The disadvantages of Javascript polyfills

A polyfill, also known as a shim, is a user-defined implementation of an API that some browsers provide natively, normalising browser differences.

As a proponent of outside-in development, I see the lure of trying to develop websites as if all browsers are the same. The problem is that browsers are not the same. And tackling the “problem” with a polyfill is problematic. Here’s why:

1. They augmenting host objects

Polyfills augment host and native objects. Experts such as Richard Cornford, David Mark, Thomas Lahn and Kangax have told us this is a bad idea. The latter of which published two articles on the matter: What’s wrong with extending the DOM? and Extending native built-ins.

Here’s a choice snippet if you don’t have time to read the articles:

“DOM extension seemed so temptingly useful […]. But what hides behind this seemingly innocuous practice is a huge load of trouble. […] the downsides of this approach far outweigh any benefits.”

2. Feature detection is not enough

As Peter Michaux shows us in Feature Detection: State of the art browser scripting, the mere presence of an API is not always enough to determine its reliablity. This is where feature testing comes in.

Polyfills tend to just detect the presence of an API. They do not iron out the bugs or inconsistencies found in different browsers. Even if they did, they would have to override the original, whereby the override may contain a reference to it. This is dangerous and unnecessary. Instead, we should use facades as we’ll discuss shortly.

3. They intertwine browser and application logic together

As Nicholas Zakas says in Scalable JavaScript Application Architecture, it is important to decouple application and browser logic. He states:

“Application logic should be written one way for all browsers in order to keep the code maintainable. If you’re using native APIs in your application logic, you can’t help but know what browser is being used because you need to account for browser differences. That means your application logic will always need to be updated as new browsers and new browser versions are released. That’s a recipe for disaster”.

4. We rarely need need the full API

We may not need the full API to solve the problem. We may not even be able to implement a polyfill because there’s just no way to do it. This is why context is important.

We should first look to understand the problem precisely. And then solve that problem only. We rarely need all of an API, which is something we’ll discuss shortly. With polyfills it’s all or nothing.

5. They come with caveats

It takes little effort to find problematic polyfills. Take the ES5 Shim documentation. In describing the Object.create polyfill it states:

“For the case of simply “begetting” an object that inherits prototypically from another, this should work fine across legacy engines.”

Emphasis mine. The word should doesn’t instill confidence. We should, of course, build atop of reliable foundations—we are only as good as our lowest level functions. It continues:

“The second argument is passed to Object.defineProperties which will probably fail either silently or with extreme prejudice.”

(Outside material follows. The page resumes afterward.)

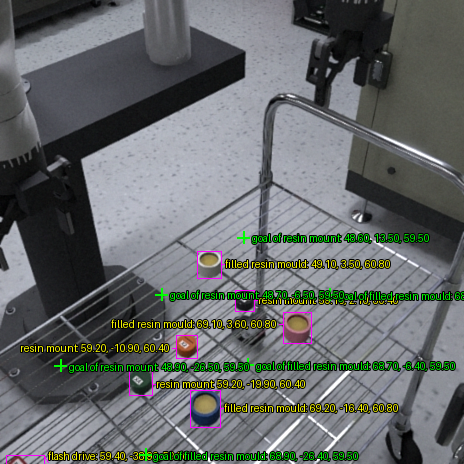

Emphasis mine. We shouldn’t expect our team to rely on code like this, much less our users. Any code we write around this is just polishing a turd, as the saying goes.

What should we do instead?

A facade or wrapper, is a design pattern that simplifies an interface to something more complex. This allows us to abstract away the differing browser implementations and bugs. And with the added bonus of being able to simplify the method signature.

Inside the facade there is nothing to stop us using bits of an API, and feature testing various implementations and acting accordingly, much like Peter Michaux shows us in his other article Cross browser Widgets.

Cloning an object is pertinent to this article because Object.create solves this problem. If we want to support modern browsers only i.e ones that provide Object.create, then an implementation might be as follows:

var lib = {};
if(Object.create) {
  lib.cloneObject = function(obj) {
    return Object.create(obj);

As this implementation only uses a small part of the entire API, the exposed method signature has just one argument, solving the precise problem and no more. But what about browsers lacking Object.create?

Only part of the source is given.